Hess Attacked on Gas Prices

NEW YORK -- Hess' rival stations are accusing the New York City-based company of selling fuels below cost in an effort to drive out competition.

"Low prices are good until such time that competition is eliminated," Paul O'Connell, executive director of the New England Service Station and Automotive Repair Association, said in a report by The Boston Globe.

O'Connell told the newspaper that Hess finds and refines its own oil products, therefore cutting out the middleman. "Because they're a refiner, they can pretty much say the cost is whatever they say it is." Once the low prices drive the competition out of business, he believes Hess will raise the prices of gas at will, the report stated.

Because O'Connell believes Hess is selling fuel at prices below the wholesale price that his members must pay, he is seeking out district attorneys to prosecute Hess for violating a Massachusetts state law that bans retailers from selling gasoline below cost.

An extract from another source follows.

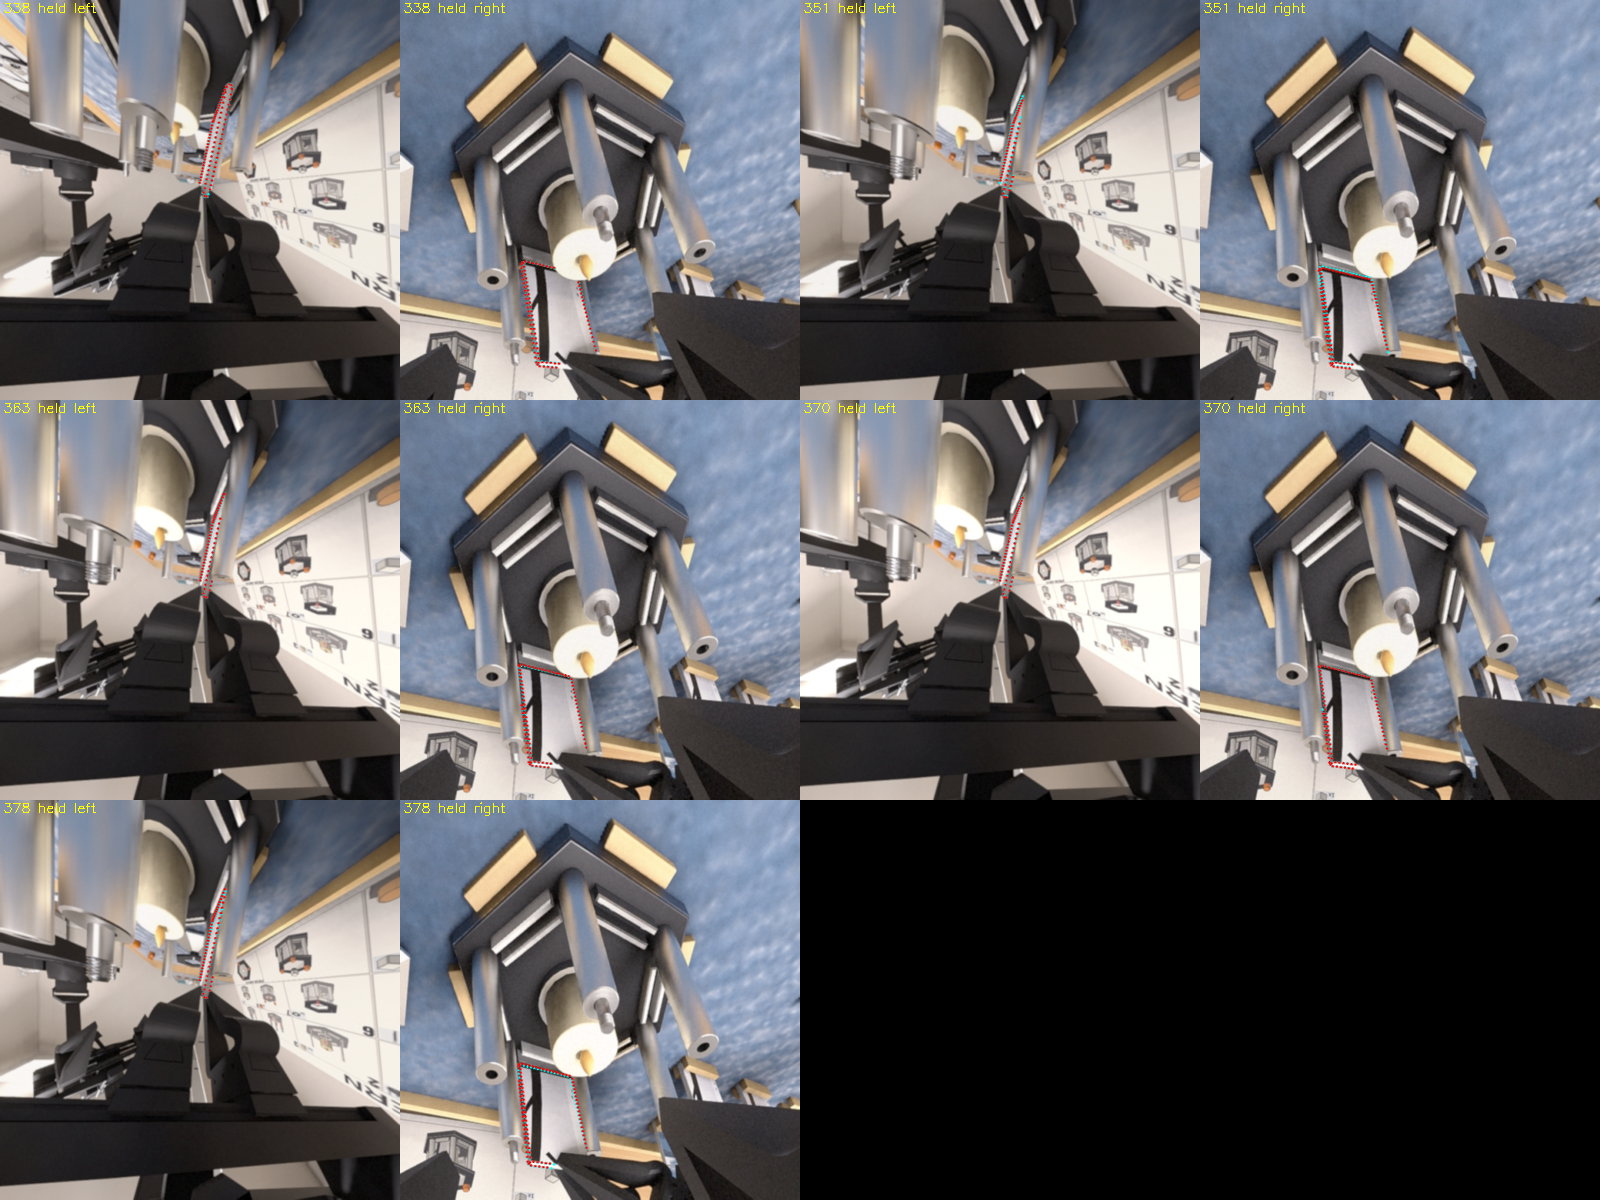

In Hess' defense, the company's vice president of retail marketing Richard Lawlor told The Boston Globe, "We need to drive people into the store. We're relying on the stores to carry the profit." The company is taking a small profit margin on the gasoline to bring people into their stores, where the margins are higher, he noted.

Lawlor also told the newspaper that a typical gas station pumps 90,000 gallons a month, but his Massachusetts stations pump more than 225,000 gallons a month.

According to The Boston Globe report, when gas prices broke $3 a gallon in the state, a Hess Express station in Dorchester, Mass. was selling for $2.95 a gallon. Throughout the state, Hess stations were below the $3 mark.

Although 96 percent of Hess' profit comes from oil exploration and refining, it's investing in service stations. It currently operates 1,400 stores on the East Coast. Since 2000, Hess has opened more than 100 stores in Massachusetts alone, the report said.